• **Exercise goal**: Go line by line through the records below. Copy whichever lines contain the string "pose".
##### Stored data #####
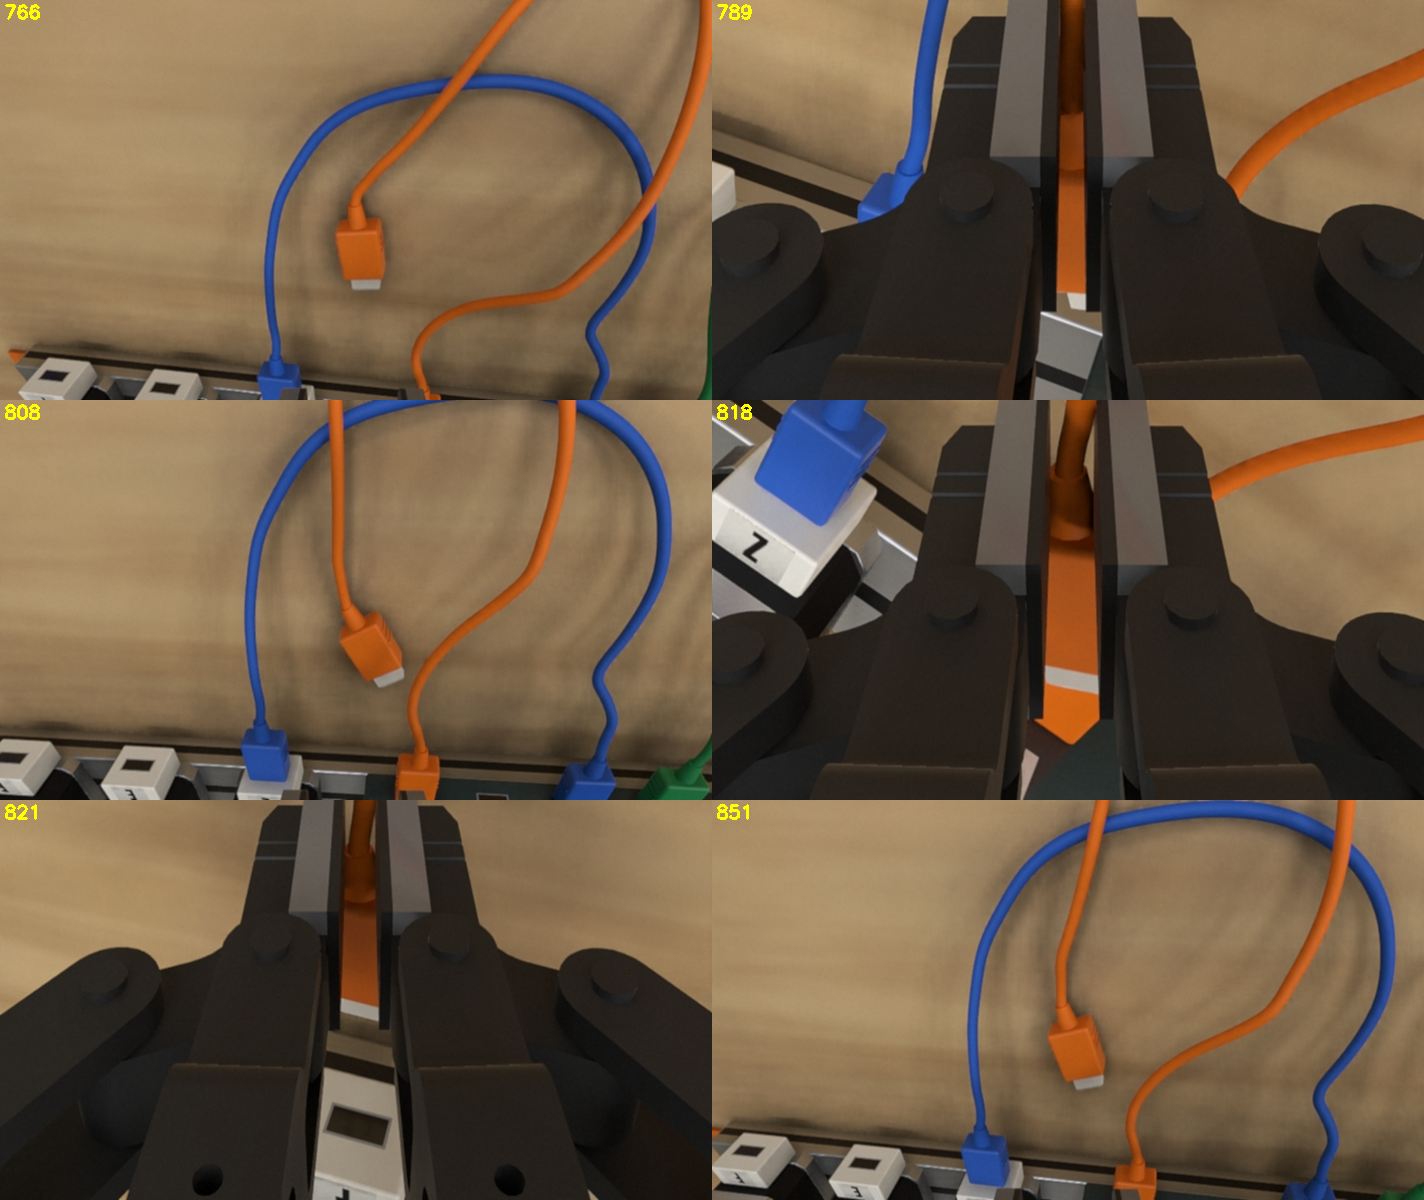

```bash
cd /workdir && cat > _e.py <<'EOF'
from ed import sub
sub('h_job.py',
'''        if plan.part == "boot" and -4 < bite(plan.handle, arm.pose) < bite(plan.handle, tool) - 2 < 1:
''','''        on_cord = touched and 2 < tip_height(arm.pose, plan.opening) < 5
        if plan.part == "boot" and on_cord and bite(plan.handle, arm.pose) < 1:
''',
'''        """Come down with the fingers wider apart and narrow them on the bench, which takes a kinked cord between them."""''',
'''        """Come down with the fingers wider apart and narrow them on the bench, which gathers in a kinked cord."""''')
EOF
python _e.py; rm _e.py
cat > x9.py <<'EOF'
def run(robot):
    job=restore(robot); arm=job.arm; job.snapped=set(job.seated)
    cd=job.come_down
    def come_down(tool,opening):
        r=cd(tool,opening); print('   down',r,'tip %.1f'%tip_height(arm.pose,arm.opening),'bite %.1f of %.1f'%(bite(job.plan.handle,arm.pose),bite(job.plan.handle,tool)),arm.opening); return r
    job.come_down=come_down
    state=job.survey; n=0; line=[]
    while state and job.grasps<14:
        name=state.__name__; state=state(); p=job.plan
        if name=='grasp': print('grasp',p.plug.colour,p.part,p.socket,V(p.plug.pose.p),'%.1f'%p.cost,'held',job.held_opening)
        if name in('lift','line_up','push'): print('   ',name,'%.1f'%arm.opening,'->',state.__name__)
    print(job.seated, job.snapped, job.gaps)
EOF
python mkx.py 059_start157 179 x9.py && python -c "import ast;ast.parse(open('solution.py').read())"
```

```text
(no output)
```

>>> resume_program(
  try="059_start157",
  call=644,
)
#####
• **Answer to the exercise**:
'''        if plan.part == "boot" and -4 < bite(plan.handle, arm.pose) < bite(plan.handle, tool) - 2 < 1:
''','''        on_cord = touched and 2 < tip_height(arm.pose, plan.opening) < 5
        if plan.part == "boot" and on_cord and bite(plan.handle, arm.pose) < 1:
        r=cd(tool,opening); print('   down',r,'tip %.1f'%tip_height(arm.pose,arm.opening),'bite %.1f of %.1f'%(bite(job.plan.handle,arm.pose),bite(job.plan.handle,tool)),arm.opening); return r
        if name=='grasp': print('grasp',p.plug.colour,p.part,p.socket,V(p.plug.pose.p),'%.1f'%p.cost,'held',job.held_opening)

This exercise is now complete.